Their focus, at least initially, appears to be on digital technologies to simplify care, increase transparency and lower costs—perhaps through more widespread use of services such as home monitoring and telemedicine, or more efficient delivery systems for prescription drugs, or online options for billing and payment. Where they will go from there is anyone’s guess.

“At this point, they could be talking as small as employee clinics and as large as the largest integrated health care company,” Will Hinde, health care managing director at consulting firm West Monroe Partners, said in an email to Fierce Healthcare. “But the industry is ripe for disruption, and this group of companies has the money and intelligence to succeed.”

The new venture will offer whatever it comes up with to the more than 1 million employees of Amazon, JPMorgan Chase and Berkshire Hathaway’s many companies, but Dimon said that eventually all Americans could benefit.

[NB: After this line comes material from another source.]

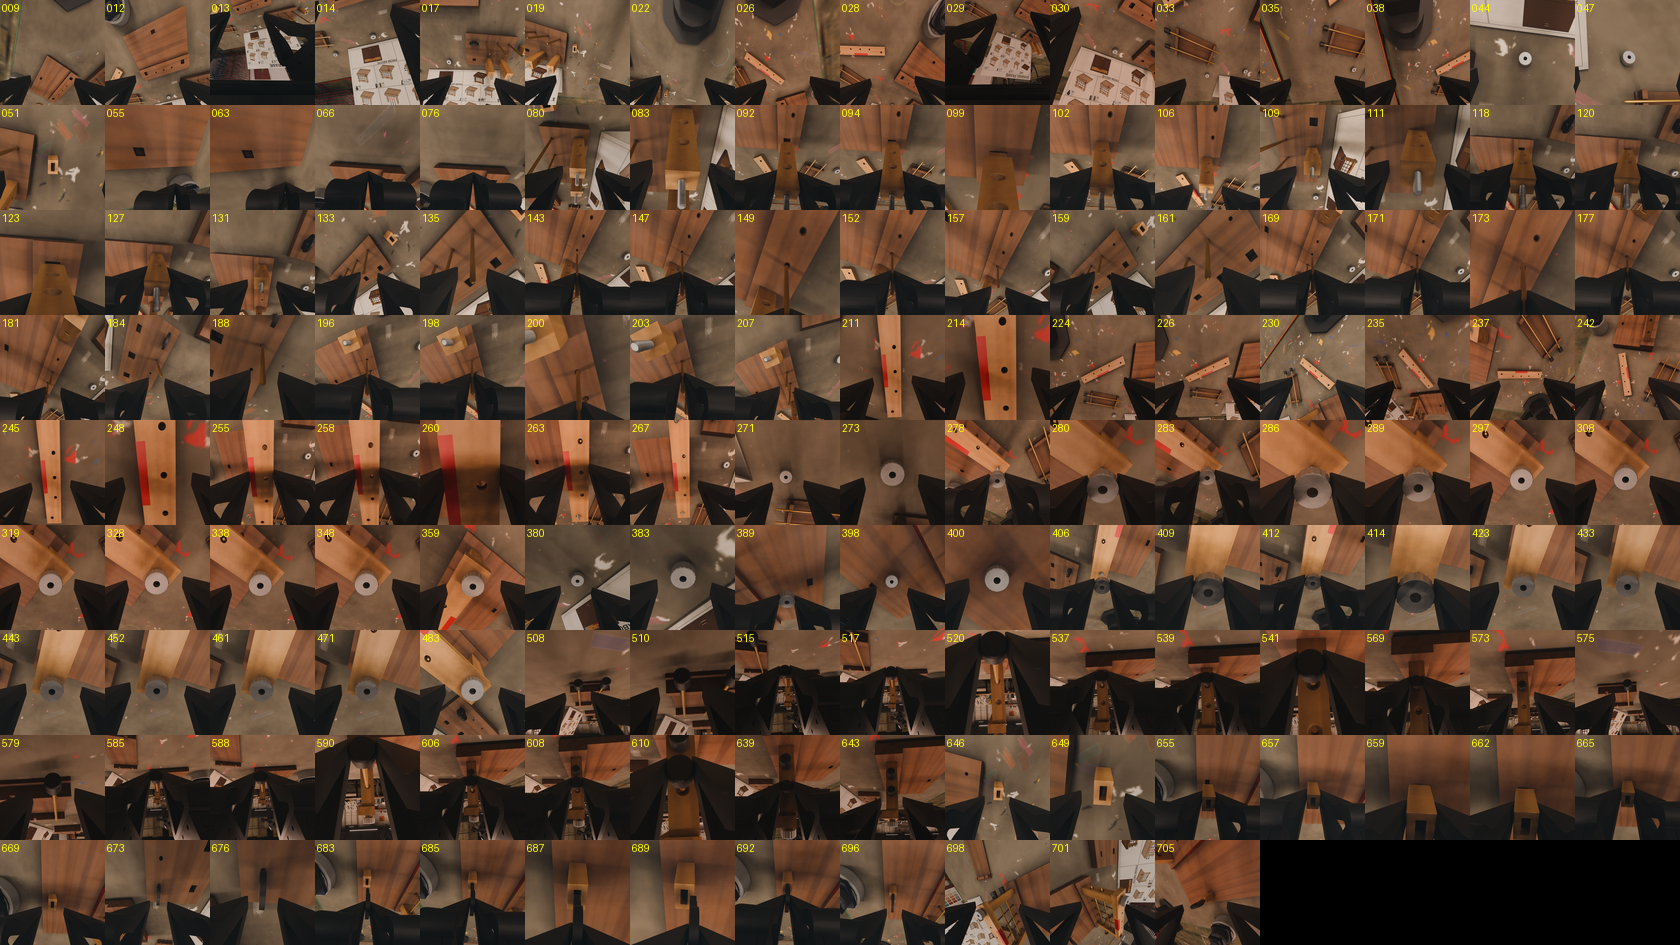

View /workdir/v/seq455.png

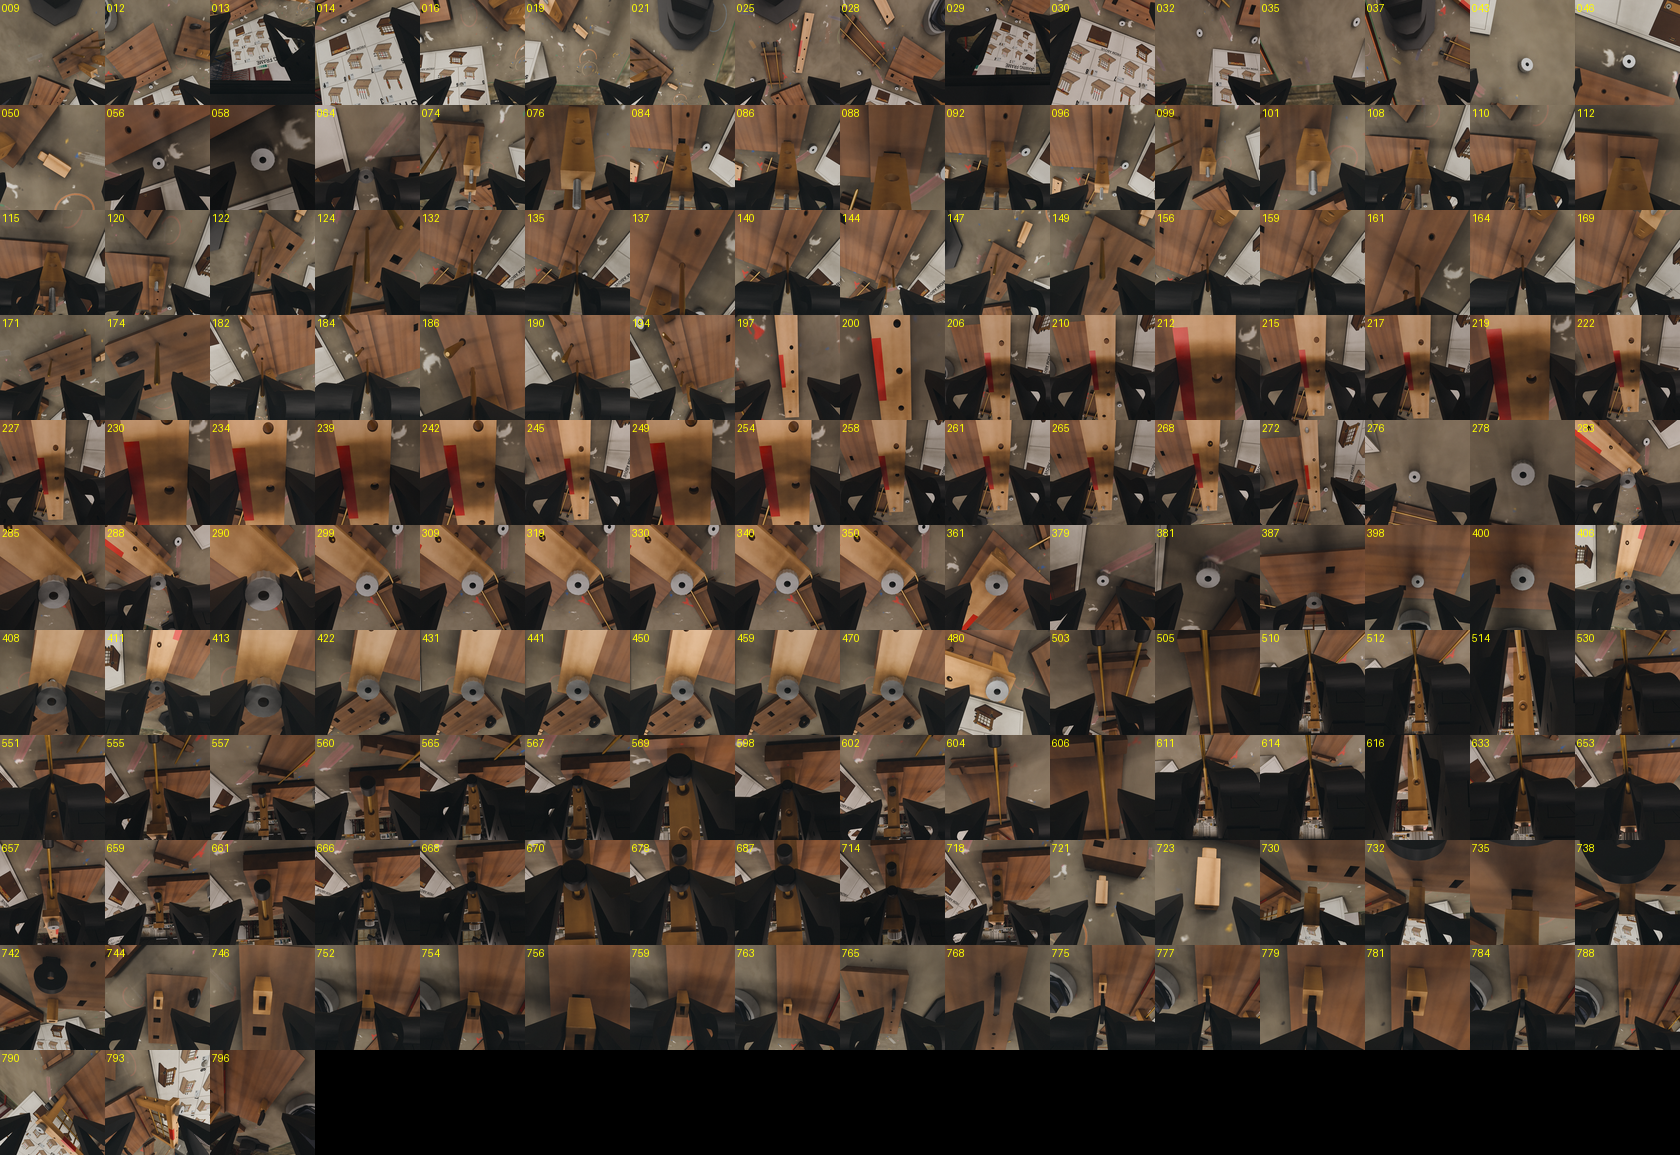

“This is an example of innovative companies combining to create new models to address health care and health system issues that impact their business,” Greg Caressi, transformational health senior vice president at Frost & Sullivan, told Fierce Healthcare via email. “They are disrupting the system to meet broader goals, which will advance change in a slow moving ecosystem.”

“The other thing that this will force is a discussion around the concept of your ZIP code being more important than your genetic code when it comes to health—the whole issue of social determinants of health,” Jefferson Health’s Dr. Klasko told Becker’s Hospital Review. “We don’t deal with that because hospitals are competing with each other and are just concerned about what happens if somebody comes into their office or hospital. I think these CEOs are keen on and going to ask us to look more closely at that.”